Когда я проснулся, было начало восьмого. Она еще спала. Я тихо, на цыпочках, вышел из спальни, притворив за собой дверь, отыскал кофеварку, приготовил кофе, надел брюки и рубашку, взял с комода ключи от квартиры и купил на Ланге-Рёттерштрассе круассанов. Прежде чем она проснулась, я уже сидел у кровати с кофе и круассанами.
Это был замечательный завтрак. А потом нам было так хорошо вместе в постели. В конце концов ей все же пришлось поторопиться, чтобы не опоздать к своим субботним пациентам.
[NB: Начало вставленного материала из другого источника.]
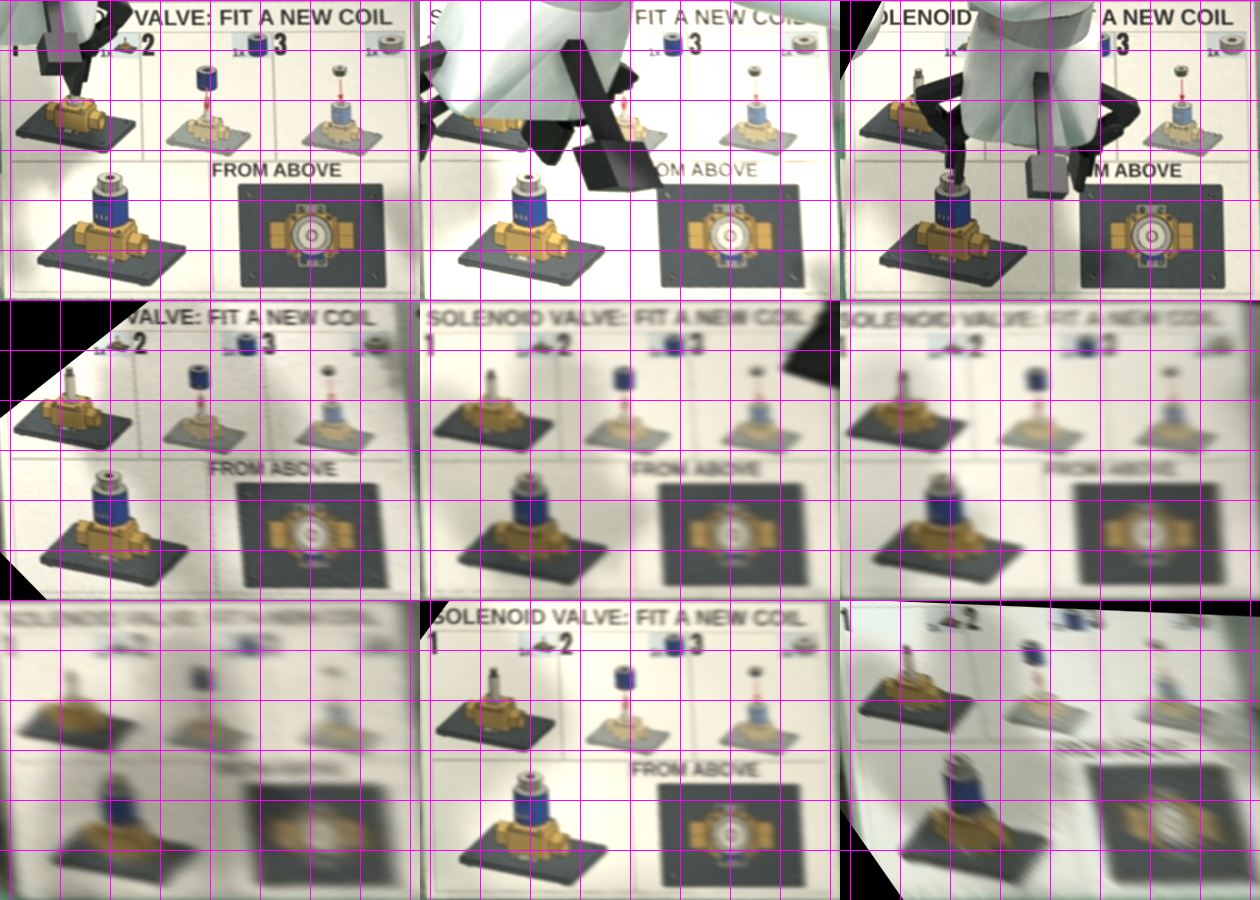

Я предложил подвезти ее к Коллини-центру, где находился ее массажный кабинет, но ей захотелось пройтись пешком. Мы ни о чем не договаривались. Но, обнявшись на прощание у двери квартиры, мы долго не могли оторваться друг от друга.
9 В состоянии полной беспомощности
Я уже давно не проводил ночь у женщины. После этого возвращение в свою квартиру — как возвращение в свой город из отпуска. Краткое состояние невесомости, прежде чем ты вновь погружаешься в обыденность.